Sheila Bear, will you come back when your group is up and running in full steam and let's talk about what's happening? I would be happy to do that. That would be great. It's been a pleasure to have you. We turn now from one champion of the public interest to another from Sheila Bear fighting for greater oversight of the big banks to a global advocate for social justice named Bonanashiva. We need a new paradigm for living on the earth because the old one is clearly not working. The last time we spoke with her, she was battling Coca-Cola and other multinational giants over the privatization of water in her native India including the waters of the sacred river Ganges. Since then Bonanashiva has become a rock star in the worldwide battle over genetically modified seeds. Those of seeds aggressively marketed around the world by big companies like Monsanto to not only increase but also to monopolize food production and profits.
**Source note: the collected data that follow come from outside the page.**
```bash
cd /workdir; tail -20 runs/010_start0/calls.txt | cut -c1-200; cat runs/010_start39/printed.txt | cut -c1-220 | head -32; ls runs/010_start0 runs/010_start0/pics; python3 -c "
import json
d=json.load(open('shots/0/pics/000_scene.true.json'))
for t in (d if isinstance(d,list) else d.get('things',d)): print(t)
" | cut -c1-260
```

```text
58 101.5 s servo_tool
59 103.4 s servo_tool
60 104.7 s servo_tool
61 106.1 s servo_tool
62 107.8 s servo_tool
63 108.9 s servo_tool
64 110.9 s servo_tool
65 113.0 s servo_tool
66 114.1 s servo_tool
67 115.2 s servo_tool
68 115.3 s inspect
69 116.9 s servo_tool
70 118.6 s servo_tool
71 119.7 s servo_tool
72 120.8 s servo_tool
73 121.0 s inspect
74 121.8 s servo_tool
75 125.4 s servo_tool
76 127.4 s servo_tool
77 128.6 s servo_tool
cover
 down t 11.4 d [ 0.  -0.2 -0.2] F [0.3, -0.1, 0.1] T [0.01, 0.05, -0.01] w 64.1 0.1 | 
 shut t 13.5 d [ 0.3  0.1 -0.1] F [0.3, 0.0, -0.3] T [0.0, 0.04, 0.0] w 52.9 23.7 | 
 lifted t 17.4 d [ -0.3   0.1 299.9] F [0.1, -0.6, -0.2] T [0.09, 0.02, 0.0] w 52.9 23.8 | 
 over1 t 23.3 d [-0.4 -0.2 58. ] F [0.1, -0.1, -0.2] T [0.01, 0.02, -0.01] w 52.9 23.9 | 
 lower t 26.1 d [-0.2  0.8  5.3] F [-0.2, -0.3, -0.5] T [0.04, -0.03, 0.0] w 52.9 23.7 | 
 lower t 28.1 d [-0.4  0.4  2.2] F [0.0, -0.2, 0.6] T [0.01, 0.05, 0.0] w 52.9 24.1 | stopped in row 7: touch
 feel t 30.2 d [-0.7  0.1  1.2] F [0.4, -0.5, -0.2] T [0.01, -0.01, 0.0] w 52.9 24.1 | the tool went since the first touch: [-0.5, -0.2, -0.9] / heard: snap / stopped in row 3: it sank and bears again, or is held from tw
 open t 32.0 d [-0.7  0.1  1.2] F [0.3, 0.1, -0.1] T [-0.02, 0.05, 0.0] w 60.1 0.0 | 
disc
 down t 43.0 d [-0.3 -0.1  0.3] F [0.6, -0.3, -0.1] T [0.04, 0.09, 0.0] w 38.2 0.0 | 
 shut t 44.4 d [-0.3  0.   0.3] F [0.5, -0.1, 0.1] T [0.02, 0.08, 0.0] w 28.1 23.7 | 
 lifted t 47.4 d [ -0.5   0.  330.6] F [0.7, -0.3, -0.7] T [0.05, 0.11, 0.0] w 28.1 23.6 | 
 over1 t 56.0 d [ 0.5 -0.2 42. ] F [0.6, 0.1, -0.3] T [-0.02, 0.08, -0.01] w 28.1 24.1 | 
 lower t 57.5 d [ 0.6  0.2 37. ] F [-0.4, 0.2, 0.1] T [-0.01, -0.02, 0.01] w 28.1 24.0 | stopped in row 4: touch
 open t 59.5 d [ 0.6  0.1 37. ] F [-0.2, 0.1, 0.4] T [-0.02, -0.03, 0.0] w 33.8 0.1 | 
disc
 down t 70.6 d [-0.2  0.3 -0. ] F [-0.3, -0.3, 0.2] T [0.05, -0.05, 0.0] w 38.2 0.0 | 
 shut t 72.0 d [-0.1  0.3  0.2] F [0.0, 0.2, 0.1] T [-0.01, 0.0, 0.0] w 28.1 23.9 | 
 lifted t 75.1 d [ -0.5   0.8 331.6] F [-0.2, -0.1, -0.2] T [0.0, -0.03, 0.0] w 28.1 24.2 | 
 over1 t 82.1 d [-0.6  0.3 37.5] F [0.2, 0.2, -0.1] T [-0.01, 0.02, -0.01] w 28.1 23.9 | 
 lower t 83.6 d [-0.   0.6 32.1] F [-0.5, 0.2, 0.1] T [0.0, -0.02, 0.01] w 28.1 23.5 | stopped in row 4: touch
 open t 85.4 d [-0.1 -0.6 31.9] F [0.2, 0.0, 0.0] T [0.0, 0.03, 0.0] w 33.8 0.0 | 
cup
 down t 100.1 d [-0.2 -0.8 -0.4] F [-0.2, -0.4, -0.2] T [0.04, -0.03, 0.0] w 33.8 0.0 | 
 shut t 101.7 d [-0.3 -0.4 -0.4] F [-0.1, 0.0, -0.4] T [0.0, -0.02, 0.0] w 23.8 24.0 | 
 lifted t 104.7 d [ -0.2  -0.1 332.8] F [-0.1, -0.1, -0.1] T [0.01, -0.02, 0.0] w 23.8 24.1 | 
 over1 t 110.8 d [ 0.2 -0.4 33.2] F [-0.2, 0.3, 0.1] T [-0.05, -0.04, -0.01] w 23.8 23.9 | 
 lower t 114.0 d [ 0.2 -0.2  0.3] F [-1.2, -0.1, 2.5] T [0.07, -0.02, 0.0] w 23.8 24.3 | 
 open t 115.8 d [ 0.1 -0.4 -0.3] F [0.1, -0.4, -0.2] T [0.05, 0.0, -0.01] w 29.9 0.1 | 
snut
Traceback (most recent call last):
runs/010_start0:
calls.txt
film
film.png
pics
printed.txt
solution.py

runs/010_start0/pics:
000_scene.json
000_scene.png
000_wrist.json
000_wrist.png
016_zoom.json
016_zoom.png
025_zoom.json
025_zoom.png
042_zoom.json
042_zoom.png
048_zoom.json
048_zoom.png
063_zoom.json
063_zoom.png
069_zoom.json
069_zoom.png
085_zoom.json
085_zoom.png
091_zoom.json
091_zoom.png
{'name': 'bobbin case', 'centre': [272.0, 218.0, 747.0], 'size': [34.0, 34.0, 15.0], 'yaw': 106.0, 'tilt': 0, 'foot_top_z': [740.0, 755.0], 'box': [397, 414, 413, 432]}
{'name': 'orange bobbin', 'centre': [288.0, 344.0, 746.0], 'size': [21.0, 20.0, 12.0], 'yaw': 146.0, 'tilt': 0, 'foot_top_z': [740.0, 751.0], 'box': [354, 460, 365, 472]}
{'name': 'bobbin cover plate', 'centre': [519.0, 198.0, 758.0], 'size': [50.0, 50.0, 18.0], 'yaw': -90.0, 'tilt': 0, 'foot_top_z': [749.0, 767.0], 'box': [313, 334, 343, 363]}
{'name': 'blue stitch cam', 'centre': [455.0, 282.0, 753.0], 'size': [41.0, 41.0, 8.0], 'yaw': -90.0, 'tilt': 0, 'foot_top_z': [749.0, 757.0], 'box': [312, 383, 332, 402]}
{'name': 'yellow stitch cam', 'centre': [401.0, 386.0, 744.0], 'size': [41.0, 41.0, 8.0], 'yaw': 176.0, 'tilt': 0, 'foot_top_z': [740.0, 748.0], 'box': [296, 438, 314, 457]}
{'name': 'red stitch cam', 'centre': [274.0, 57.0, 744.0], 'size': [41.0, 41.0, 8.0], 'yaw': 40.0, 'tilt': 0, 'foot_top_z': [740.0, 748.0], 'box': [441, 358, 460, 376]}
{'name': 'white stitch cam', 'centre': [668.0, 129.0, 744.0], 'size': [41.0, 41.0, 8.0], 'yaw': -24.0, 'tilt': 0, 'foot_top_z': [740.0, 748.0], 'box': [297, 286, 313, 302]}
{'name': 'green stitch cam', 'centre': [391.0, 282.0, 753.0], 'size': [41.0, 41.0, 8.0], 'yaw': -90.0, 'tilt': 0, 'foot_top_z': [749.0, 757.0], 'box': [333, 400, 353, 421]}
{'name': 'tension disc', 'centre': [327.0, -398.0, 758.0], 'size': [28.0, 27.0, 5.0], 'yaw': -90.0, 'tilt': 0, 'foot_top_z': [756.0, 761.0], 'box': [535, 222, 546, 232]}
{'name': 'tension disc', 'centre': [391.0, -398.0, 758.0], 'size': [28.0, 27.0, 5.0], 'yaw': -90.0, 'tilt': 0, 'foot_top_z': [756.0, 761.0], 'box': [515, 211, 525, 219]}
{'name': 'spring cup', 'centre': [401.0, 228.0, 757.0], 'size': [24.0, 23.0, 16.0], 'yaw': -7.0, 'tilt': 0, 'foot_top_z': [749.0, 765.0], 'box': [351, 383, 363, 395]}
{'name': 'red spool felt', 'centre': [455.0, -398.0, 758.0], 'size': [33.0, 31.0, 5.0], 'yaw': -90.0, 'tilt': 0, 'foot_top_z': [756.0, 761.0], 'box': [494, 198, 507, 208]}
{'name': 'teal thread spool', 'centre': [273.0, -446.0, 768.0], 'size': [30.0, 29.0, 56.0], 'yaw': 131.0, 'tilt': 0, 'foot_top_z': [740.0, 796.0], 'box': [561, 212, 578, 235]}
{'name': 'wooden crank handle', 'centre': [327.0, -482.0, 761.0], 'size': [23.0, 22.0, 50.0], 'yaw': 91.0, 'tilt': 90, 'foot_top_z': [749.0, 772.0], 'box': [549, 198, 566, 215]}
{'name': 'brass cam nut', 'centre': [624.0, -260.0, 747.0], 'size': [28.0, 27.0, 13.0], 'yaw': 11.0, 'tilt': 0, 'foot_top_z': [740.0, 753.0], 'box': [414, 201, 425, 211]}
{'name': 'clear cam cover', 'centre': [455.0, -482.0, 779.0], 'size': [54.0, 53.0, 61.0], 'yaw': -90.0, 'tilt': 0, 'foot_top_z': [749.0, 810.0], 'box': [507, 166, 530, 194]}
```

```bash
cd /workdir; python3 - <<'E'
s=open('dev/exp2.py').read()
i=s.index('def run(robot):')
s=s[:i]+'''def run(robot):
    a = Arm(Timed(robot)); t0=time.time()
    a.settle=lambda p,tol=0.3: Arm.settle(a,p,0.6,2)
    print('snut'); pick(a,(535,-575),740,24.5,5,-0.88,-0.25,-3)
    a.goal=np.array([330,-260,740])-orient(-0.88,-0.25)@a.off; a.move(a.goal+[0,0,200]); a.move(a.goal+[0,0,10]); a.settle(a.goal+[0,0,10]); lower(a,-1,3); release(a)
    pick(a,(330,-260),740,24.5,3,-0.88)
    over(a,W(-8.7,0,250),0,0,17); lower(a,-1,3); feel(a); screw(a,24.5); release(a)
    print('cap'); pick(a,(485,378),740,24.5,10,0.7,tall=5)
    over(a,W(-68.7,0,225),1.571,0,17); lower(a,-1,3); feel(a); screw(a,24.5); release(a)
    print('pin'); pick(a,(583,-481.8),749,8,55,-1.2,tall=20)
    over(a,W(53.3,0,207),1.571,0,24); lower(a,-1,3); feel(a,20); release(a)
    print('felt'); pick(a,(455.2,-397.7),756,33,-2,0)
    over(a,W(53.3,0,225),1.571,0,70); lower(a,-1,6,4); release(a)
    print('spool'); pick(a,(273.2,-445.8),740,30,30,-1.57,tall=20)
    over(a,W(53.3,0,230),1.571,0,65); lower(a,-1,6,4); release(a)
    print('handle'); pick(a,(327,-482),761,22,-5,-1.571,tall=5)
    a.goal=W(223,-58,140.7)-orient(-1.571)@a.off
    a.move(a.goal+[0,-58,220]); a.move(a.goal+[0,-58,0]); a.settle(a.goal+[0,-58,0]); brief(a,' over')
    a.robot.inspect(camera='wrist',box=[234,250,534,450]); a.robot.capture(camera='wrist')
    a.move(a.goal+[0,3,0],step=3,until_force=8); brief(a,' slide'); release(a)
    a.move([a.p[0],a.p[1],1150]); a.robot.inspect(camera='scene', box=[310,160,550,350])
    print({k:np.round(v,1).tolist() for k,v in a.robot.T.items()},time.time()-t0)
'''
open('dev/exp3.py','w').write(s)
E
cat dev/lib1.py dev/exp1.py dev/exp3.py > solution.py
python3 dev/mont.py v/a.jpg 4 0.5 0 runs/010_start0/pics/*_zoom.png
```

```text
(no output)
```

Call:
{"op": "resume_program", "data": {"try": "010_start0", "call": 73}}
Opponents challenge their safety, claim they harm the environment or more costly and leave local farmers deep in debt and dependent on suppliers.
Following Europe's example, many American consumers are demanding that food products made from genetically modified seeds be labeled. Monsanto, the world's largest supplier, claims intellectual property rights over its seeds and usually wins when it takes farmers to court for patent infringement. But in India, Monsanto claimed its seeds would produce boundiful crops and when the results fell short, many bankrupted farmers reported the kill themselves. Bonanashiva founded India's Nadanya movement to promote the use of native seeds and she's become a formidable figure in all these battles. Trained in physics, she's an activist and prolific author whose books include earth democracy, soil, not oil, water wars and her latest making peace with the earth. I talked with her again recently when she came to New York to be honored by Union Theological Seminary. Welcome back. Wonderful to be back with you.
It's an uphill battle you're waging. How do you keep doing it? What drives you really? You know, we have this very beautiful text in India, the Bhagwat Gita and there's a very simple lesson that Krishna gives that you do not measure the fruit of your action. You have to measure your obligation for action. You have to find out what's the right thing to do. That is your duty. Whether you win or lose is not the issue. The obligation to do the right thing. For me, you know, I've grown up as an ecologist in a nature level from my very childhood. And for me, the diversity of species, their intrinsic value, their integrity is vital. The rights of our farmers to be able to have seed. The most fundamental source of a livelihood in a poor country. 80% of the food of the world is even today produced by those small farmers of the kind that we have in India.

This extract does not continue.